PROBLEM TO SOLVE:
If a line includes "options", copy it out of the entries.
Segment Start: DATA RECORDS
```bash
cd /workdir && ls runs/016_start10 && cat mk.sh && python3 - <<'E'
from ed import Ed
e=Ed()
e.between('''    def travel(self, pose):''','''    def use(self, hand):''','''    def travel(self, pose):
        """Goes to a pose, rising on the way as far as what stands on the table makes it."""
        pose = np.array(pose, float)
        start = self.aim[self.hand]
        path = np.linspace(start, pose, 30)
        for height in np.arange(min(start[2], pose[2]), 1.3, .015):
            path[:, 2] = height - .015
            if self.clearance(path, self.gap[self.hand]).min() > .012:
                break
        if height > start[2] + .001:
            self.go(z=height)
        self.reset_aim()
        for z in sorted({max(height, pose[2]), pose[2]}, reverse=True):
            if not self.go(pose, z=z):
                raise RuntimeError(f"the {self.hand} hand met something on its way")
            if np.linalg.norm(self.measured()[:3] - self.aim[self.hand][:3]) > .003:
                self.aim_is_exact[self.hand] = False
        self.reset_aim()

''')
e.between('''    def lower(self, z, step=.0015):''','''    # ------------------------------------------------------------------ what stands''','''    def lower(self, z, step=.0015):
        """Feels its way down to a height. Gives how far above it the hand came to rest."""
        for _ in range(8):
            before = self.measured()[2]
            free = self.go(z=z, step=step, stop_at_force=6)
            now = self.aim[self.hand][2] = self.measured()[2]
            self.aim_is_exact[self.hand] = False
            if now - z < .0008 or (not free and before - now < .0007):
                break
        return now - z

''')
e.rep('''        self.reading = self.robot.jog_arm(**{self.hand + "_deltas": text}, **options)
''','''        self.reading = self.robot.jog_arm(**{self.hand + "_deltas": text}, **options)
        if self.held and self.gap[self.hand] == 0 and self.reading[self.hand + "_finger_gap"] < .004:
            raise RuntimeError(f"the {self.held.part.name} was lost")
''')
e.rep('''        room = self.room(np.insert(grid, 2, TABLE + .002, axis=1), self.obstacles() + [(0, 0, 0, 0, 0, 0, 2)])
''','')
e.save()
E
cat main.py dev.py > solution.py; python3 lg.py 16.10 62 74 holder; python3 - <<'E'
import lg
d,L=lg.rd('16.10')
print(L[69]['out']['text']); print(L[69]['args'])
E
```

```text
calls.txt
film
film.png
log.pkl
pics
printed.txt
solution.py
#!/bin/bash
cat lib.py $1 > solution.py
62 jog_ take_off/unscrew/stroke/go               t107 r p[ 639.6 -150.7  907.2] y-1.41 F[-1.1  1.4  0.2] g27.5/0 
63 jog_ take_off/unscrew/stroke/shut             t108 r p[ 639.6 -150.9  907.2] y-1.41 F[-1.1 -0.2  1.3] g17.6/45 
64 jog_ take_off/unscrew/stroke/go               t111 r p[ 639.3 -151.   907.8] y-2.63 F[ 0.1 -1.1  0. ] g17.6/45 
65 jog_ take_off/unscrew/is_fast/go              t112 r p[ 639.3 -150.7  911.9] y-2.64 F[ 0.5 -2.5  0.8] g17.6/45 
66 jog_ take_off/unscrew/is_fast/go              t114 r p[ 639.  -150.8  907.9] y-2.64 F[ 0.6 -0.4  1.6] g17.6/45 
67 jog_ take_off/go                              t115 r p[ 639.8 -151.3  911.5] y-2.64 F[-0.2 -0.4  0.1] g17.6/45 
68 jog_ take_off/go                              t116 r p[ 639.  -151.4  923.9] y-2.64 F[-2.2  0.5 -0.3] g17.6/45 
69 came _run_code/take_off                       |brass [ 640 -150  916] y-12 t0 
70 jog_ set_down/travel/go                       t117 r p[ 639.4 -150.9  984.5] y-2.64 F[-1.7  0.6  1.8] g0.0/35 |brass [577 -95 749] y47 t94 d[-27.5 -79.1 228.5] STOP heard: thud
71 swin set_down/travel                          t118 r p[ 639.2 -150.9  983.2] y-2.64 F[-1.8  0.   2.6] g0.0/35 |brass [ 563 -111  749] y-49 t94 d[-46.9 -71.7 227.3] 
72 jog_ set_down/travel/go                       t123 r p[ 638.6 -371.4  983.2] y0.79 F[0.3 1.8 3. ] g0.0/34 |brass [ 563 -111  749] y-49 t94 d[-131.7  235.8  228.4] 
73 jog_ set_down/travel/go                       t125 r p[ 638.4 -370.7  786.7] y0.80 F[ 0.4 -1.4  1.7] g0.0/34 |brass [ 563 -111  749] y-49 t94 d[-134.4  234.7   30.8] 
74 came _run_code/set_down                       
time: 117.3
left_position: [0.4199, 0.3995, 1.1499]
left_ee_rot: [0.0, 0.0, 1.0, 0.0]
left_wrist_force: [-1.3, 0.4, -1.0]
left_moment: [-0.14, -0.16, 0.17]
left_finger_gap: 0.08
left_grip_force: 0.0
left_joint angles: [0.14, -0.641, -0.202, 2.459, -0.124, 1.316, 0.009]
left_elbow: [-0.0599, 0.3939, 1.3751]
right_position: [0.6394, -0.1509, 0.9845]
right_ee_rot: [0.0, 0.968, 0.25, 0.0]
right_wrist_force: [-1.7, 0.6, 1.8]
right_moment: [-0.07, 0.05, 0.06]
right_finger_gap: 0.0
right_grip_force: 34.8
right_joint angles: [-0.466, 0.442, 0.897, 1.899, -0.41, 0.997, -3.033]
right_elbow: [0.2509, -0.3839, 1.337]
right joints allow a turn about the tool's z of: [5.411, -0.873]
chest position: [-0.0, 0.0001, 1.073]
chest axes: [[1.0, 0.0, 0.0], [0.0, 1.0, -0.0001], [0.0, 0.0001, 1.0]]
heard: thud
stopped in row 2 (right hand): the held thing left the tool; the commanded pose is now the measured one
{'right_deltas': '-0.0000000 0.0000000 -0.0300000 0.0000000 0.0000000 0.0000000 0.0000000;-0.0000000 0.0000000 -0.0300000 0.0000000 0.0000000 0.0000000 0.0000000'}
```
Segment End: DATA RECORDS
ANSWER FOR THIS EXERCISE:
e.rep('''        self.reading = self.robot.jog_arm(**{self.hand + "_deltas": text}, **options)
''','''        self.reading = self.robot.jog_arm(**{self.hand + "_deltas": text}, **options)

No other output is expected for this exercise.